Möglicherweise neigt sich damit die Ära des fließenden Vorankommens dem Ende zu. Als Modell für "Begegnungszonen" wie in der unteren Mariahilfer Straße taugen die vietnamesischen Innenstädte aus genannten Gründen ohnehin nur wenig, obwohl der Effekt der Verkehrsberuhigung, den sich europäische Experten wünschen, etwa in Hanoi bereits verwirklicht ist: In dem Gewühl kommt man zwar stetig, aber nicht rasch voran.

In jedem Fall würde man sich einiges von der Gelassenheit, mit der sich die Vietnamesen fortbewegen, auch für Wien wünschen.

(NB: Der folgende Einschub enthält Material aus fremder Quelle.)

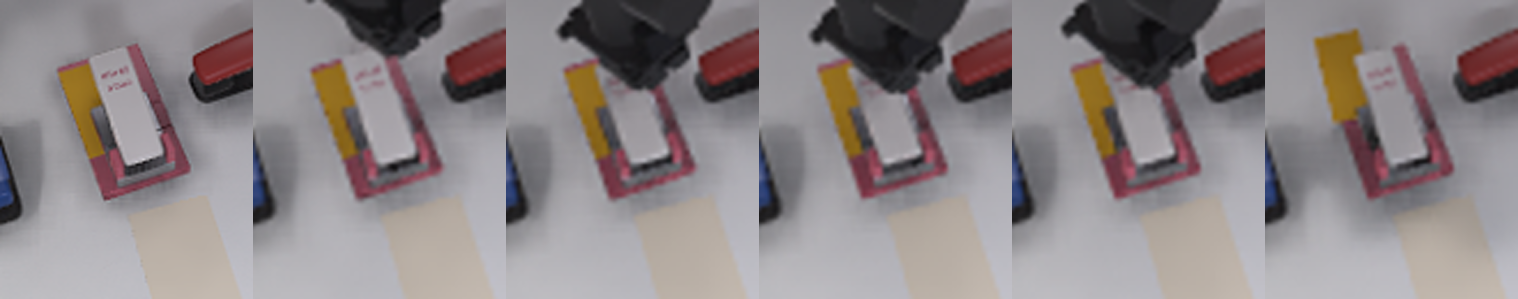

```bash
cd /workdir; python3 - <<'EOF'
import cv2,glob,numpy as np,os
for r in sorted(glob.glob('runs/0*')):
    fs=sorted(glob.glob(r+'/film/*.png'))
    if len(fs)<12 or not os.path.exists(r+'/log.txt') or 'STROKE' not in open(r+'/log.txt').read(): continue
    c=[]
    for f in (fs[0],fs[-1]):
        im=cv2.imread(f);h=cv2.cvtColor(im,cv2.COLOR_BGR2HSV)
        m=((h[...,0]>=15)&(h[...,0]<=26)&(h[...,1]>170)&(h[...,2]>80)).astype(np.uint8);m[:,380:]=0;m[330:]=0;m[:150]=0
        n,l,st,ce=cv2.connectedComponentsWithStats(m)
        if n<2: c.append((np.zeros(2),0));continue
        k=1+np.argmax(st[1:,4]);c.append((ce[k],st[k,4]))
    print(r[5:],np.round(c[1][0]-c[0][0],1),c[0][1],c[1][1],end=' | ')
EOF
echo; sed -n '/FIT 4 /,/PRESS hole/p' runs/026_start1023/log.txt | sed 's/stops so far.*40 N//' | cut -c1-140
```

Während in Vietnam selbst das ständige Hupen keinen aggressiven Vorwärtsdrang signalisiert, sondern bloß auf die eigene Existenz hinweisen will, gönnt hierzulande ein Verkehrsteilnehmer, egal, ob zu Fuß unterwegs oder im SUV, dem anderen nicht den kleinsten Vorteil. Bis sich das ändert, werden noch Generationen von Verkehrsstadträten verbraucht sein.